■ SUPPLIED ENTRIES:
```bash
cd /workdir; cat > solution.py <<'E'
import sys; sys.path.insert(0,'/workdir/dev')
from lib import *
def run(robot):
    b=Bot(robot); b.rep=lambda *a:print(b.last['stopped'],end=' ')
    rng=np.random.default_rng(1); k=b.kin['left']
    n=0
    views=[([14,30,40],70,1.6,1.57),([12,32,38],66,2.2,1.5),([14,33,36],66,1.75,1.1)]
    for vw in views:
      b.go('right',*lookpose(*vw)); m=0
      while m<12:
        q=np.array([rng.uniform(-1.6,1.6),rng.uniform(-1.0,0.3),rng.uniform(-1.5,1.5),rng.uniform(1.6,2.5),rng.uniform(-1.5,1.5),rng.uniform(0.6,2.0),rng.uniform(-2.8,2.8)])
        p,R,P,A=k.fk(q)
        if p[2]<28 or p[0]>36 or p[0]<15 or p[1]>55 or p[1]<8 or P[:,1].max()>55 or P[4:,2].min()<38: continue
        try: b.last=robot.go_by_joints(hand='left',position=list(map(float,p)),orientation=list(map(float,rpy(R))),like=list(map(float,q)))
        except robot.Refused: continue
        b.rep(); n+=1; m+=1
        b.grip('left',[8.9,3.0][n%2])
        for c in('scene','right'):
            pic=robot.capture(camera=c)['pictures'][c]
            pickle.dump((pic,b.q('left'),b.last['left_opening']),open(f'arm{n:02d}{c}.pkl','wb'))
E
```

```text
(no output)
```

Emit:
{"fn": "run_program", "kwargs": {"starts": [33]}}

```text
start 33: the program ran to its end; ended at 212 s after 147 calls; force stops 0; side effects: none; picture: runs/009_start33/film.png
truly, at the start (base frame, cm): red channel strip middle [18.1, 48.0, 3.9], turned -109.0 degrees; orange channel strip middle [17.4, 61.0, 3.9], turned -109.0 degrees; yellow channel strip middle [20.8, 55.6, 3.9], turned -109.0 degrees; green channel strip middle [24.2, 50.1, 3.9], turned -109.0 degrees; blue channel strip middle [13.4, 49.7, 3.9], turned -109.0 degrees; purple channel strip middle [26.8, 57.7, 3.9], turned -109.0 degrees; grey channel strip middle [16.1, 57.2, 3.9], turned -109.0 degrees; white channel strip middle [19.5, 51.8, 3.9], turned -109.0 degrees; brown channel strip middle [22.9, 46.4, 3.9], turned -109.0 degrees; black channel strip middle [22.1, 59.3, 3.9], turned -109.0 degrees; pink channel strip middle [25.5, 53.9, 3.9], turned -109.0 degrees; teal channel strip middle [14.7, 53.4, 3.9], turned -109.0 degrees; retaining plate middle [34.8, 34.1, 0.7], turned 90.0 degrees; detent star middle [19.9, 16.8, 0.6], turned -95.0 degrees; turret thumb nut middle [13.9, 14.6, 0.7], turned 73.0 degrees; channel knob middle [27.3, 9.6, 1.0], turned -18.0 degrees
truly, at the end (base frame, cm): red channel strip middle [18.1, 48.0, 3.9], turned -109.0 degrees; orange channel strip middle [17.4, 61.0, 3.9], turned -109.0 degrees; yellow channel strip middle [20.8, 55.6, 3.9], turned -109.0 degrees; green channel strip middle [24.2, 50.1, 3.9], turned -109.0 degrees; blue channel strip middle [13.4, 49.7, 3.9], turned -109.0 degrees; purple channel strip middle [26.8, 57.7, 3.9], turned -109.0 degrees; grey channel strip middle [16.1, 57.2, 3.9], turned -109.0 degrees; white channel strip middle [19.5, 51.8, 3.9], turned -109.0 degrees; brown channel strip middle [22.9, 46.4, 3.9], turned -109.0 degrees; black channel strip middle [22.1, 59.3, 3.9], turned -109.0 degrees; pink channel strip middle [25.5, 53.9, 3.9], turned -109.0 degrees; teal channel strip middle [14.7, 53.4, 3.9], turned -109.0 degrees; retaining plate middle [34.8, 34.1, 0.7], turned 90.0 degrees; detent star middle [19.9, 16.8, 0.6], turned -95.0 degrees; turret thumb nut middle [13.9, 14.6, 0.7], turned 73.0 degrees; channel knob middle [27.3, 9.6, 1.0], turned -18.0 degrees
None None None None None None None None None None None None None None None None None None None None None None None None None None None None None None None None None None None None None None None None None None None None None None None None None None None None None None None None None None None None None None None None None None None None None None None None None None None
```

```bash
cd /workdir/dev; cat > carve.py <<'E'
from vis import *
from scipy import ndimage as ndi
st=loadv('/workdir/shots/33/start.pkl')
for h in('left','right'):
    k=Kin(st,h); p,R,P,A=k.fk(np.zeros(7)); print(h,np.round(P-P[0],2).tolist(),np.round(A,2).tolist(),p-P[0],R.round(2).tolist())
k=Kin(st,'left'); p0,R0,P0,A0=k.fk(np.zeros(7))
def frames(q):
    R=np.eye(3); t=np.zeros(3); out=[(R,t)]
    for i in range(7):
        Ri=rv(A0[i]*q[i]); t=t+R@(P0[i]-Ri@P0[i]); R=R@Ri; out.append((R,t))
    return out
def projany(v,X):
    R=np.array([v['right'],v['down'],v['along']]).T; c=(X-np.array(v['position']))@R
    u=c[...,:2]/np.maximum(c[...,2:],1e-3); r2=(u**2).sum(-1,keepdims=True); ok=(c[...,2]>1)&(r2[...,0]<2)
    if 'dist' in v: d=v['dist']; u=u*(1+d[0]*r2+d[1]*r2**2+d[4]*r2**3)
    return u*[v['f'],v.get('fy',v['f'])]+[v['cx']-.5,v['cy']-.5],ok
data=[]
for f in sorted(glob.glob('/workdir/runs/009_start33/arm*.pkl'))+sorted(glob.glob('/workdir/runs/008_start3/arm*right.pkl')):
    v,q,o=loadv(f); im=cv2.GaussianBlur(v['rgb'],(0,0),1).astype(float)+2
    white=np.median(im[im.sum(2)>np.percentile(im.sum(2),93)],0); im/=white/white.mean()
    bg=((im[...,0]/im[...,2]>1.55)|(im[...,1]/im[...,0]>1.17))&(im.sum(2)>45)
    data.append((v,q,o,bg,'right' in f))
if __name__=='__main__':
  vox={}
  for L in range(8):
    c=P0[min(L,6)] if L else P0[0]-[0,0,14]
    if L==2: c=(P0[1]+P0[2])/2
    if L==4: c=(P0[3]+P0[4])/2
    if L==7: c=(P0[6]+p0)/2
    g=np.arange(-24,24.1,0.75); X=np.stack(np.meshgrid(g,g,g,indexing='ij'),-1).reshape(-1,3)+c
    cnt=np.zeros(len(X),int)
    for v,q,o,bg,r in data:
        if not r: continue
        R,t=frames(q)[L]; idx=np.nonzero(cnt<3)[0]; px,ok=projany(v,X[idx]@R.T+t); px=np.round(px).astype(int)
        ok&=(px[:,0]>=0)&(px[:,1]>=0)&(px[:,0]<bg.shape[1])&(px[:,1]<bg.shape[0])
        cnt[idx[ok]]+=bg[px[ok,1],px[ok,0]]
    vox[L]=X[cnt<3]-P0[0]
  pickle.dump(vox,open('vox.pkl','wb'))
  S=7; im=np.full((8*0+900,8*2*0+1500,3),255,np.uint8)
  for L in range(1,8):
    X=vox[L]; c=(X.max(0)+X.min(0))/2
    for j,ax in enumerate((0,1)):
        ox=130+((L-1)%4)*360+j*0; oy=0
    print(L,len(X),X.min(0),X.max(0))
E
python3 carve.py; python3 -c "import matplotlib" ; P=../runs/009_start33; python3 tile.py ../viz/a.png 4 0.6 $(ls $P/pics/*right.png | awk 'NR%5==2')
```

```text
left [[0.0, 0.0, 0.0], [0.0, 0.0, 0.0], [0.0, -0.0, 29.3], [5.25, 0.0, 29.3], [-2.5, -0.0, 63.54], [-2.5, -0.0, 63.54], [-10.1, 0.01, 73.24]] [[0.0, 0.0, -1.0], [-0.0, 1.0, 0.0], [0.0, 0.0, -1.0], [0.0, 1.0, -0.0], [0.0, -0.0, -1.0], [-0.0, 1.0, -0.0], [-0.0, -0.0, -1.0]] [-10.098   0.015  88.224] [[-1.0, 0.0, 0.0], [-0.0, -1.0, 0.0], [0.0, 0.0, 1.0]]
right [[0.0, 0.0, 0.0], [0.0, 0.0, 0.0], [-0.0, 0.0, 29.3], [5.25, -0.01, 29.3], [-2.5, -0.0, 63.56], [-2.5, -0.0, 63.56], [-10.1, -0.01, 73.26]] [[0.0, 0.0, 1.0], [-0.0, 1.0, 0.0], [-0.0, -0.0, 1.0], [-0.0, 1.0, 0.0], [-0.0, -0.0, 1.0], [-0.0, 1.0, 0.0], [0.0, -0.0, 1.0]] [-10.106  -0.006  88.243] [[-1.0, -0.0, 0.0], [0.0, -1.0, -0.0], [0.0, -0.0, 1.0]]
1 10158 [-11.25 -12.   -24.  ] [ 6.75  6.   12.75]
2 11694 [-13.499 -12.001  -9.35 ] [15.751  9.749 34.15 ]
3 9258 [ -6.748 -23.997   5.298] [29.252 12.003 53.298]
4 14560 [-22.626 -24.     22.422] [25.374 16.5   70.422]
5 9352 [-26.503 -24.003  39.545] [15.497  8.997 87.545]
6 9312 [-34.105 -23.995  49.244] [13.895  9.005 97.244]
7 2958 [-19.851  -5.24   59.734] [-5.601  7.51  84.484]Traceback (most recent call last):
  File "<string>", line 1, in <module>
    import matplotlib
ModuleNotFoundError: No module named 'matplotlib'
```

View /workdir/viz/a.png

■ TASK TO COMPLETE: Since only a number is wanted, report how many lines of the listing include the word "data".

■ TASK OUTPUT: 3